But the relationship between stability and change factors alone would not of itself account for the enormous wealth of self-evolving patterns present in nature. So much of the patterning we observe in the natural world carries the possibility of developing in surprising and creative ways that we propose a third characteristic immanent in nature’s patterning.

This we call ‘self-transcendence’. The patterns of nature have the capacity to transcend themselves, either by learning or by becoming part of larger ‘holons’ (to borrow Wilber’s term) that include them but manifest another order of possibilities – as molecules transcend, while including, the atoms they are made of.

Generative Patterns and Generative Patterning

genpat1Where nature’s patterning (and our own) displays a tendency for new possibilities to emerge out of the tension between factors fostering stability and factors provoking change, we may talk about ‘Generative Patterns’. Generative Patterns are patterns with a capacity for self-transcendence. They can change, learn, and grow. Living systems are Generative Patterns, as are social systems.

The development and evolution of Generative Patterns is, in effect, the story of the Way of Unfolding. Unfolding happens in and through the Generative Patterns of the natural world.

Our own patterning becomes generative when we find we are learning about our learning in a way that fuels further learning and growth. We can thus think of ‘Generative Patterning’ as the exploration and description of how we manage the relationship between stability and change, sameness and difference in a way that is self-transcending for ourselves and for the continuum of self-and-world. Generative Patterning is the process of having a self-transcending relationship with the patterns of our lives.

Patterning, Modelling, and Deep Learning

For human beings, this self-transcending relationship with the patterns of our lives has much to do with how we interact with our ‘models of the world’.
To perceive patterns in what we encounter is a first step to managing life’s complexity. To give meaning to those patterns and code how they relate to each other for future reference involves another deeper level of processing, which we can call ”deep learning”.

In deep learning, the complexity of what is not yet understood or integrated crystallizes into a coherent form that becomes part of us. For instance, mastering the actions and skills that are part of learning to drive lead eventually to the realization that ”I can drive”, and beyond to ”I am a driver”. In deep learning, we not only generalize about ourselves from the knowledge and skills we acquire, we draw conclusions about who and what we are from all kinds of interactions with family, friends, and society, as we grow and develop.

This process of generalization from our experience enables us to us to manage the rich complexity of what we have been encountering and apply it in our lives. This process in which we generate a crystalization or mental coding synthesizing the patterns we have been encountering, we call ‘modelling’. Modelling with patterning are at the heart of the learning process. When that process is shaping our sense of who we are and what we can and cannot do in the world, we can talk of ”deep learning”.
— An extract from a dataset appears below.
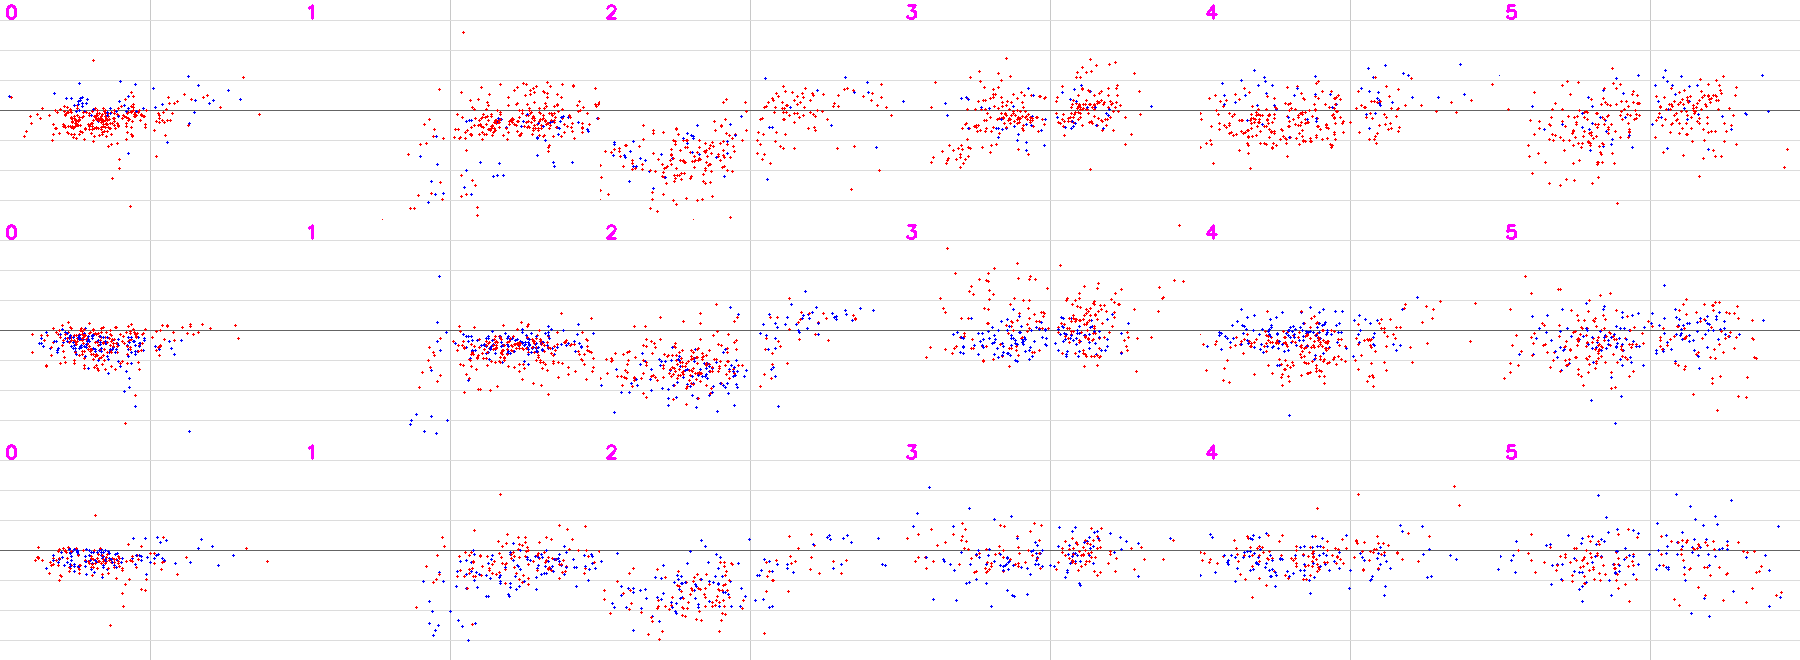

Whereas pattern occupies an intermediate zone between ‘things as they are’ and our coding of them, models are primarily products of our mind. We create mental models when we attempt to understand and manage the pattern to the patterns we perceive. Compared with patterns, models are one step removed in the direction of pure mental constructs. Patterning is essential for modelling, while the latter is an integral part of deep learning.

Unfortunately, our mental models can be both a blessing and a curse. While they enable us to manage complexity, they also shape our responses to the world, reducing our ability to respond creatively and freely to the here and now in all its freshness and immediacy.

Applied Epistemology and Generative Patterning

Our mental models determine our unconscious epistemology – our unconscious assumptions about the world and how we give meaning to experience. Our mental models can both support alignment with the greater pattern of life and they can obstruct it.

To flow with life’s unfolding pattern implies becoming more conscious of our unconscious epistemology. If we can recognize the unconscious assumptions implicit in our models of the world, our mental modelling can miraculously undo and update some of its own functioning.

The Way of Unfolding as it manifests in us humans thus invites us to give a lot of attention to how we know what we know. This attention to how our mental models are shaping our world forms an important part of an Applied Epistemology, of which Generative Patterning is a central element.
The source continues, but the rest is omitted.